The remarks on the treatment of insane patients are particularly interesting and highly practical. Employment and conciliation are the grand moral remedies, in the absence of which there seems to be small benefit from physic. At Hanwell, the author writes, "454 out of 610 are regularly at work; and many of them at trades, with which they were totally unacquainted until they were taught them at the institution." Whilst alluding to this subject, we cannot resist copying the following striking instance of ignorant prejudice and opposition to beneficial changes. - "When the system [that of agreeable employment] was commenced by myself and my wife, on the opening of the Asylum for the West Riding of Yorkshire, at Wakefield, so great was the prejudice against it, that it was seriously proposed, that no patient should be allowed to work in the grounds outside the walls without being chained to a keeper. Another suggestion was, that a corner of the garden should be allotted for their labour, and that they should dig it over and over again all the year round. The kind feeling and good sense of the people in the neighbourhood soon overcame these prejudices." (Page 8.) The author afterwards dwells particularly upon the silly practice of depriving patients of all customary enjoyments, and condemning them to brood

over their morbid sensations in disgust and ennui, in solitude, or in society that is hateful to them. He forcibly points out the melancholy situation of persons of birth and education, previously accustomed to refined society, but doomed in Asylums to spend their lives in company only with coarse and ignorant keepers, who are perhaps also brutal and tyrannical. And he asks whether it is to be expected, that a mode of treatment, so injurious even to a sane mind, "should tend to restore a diseased one?" "In a well-regulated institution," the author writes, "every means ought to be invented for calling into exercise as many of the mental faculties as remain capable of employment. We must remember, that the happiness of man, whatever be his situation in life, consists in the proper and harmonious exercise of all his powers, moral, mental, and physical. Insanity, brought on from moral causes, is the result of too great and partial exercise of some of the feelings or faculties; the patient therefore ought to be surrounded with objects calculated to attract attention, and to divert the mind from the contemplation of its sufferings." Unfortunately, the greater number of keepers of Asylums- we cannot give such men a better name are still ignorant of Phrenology, which, above all other means, would enable them to know, to distinguish, and to call into due and regular activity, all the moral or mental powers.

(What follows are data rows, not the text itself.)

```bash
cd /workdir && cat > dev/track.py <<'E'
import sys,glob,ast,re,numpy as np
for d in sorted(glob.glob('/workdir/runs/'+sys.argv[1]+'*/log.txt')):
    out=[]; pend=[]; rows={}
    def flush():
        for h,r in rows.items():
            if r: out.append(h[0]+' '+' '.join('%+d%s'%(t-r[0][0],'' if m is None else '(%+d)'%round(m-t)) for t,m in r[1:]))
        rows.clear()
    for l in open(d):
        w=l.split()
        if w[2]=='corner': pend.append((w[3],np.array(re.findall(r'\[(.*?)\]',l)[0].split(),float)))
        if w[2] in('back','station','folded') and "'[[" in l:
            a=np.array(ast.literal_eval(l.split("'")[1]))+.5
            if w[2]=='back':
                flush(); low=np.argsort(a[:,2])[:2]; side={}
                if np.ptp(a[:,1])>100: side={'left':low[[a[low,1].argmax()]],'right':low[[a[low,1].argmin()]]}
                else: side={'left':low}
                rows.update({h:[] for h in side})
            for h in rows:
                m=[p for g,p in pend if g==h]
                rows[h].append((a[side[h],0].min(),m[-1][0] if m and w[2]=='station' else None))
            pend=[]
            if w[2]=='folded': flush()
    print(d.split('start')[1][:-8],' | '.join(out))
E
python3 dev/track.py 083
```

But on this subject we must express some disappointment, felt on reading the treatise of Sir William, valuable as it is in other respects. In his certificate to the British Government, of the utility of Phrenology, Sir William wrote, "If it was necessary, I could mention a great variety of cases in the treatment of which I have found the little knowledge I possess of this interesting science of the greatest utility." Bearing this in recollection, we expected to find Sir William speaking of insanity more directly and explicitly as a phrenologist, and pointing out the applications of phrenological knowledge, both in explaining the causes of insanity, and in directing the treatment of the patients. Two instances, indeed, have been given under our head of "Cases," in the present Number. We see also that there is much more in this volume which the author could scarcely have arrived at without the aid of Phrenology. But many of his readers will not see this; and suggestions which we, as phrenologists, can see to be sound and philosophical, they will regard as mere opinions or sensible-looking speculations; and they will blunder in attempting to apply the suggestions in practice, because they will lack the understanding of the principles upon which they depend. Besides this, what an amount of evidence in support of Phrenology might Sir

William's experience have enabled him to adduce, which could not have been out of place in a work on insanity! We must not, however, lead our own readers to suppose that Sir William has feared to express his conviction of the practical value of Phrenology. On the contrary, the following recom mendation will show them the opinion entertained of this science, and of its applications to the treatment of the insane, by a physician of long experience, and whose admirable management of the Asylum at Hanwell has justly procured for him the highest reputation:

"In connexion with insanity I should strongly recommend the study of Phrenology; the tendency which it gives carefully to note, and the facility with which it enables us easily to distinguish variations in conduct, which, though minute, and apparently of little consequence, are, in reality, the marks of important changes of action in the brain, would alone be sufficient to recommend it to our most serious attention. But I have no hesitation in saying, that in addition to its being indirectly useful, in thus helping us to a more accurate acquaintance with the state of the patient, it may be applied directly to most valuable purposes. One instance of its use has already been detailed: I could mention others, where the mere examination of the head, without any previous knowledge or information whatever as to the habits of the patient, has suggested the trial of a particular course of moral treatment, which subsequent events have fully proved to be correct. Nor will this be a matter of surprise, when we remember that those organs, through the actions of which the grand distinctions of character are produced, form large masses of brain, and that to distinguish their relative size and natural operation, it is not necessary to have recourse to callipers, or to determine their extent to a hair's breadth. A single glance will show, to a person in the habit of observing, whether the formation of the head indicates a naturally bold and passionate, or a timid and retiring man; will enable us to distinguish between one highly gifted with the intellectual and nobler faculties, and consequently proportionally responsible for their active and continued employment, with direct reference to the glory of God, — and his neighbour, less liberally endowed, who has to struggle against a constitutional tendency towards mere animal gratification." (Page 255-6.)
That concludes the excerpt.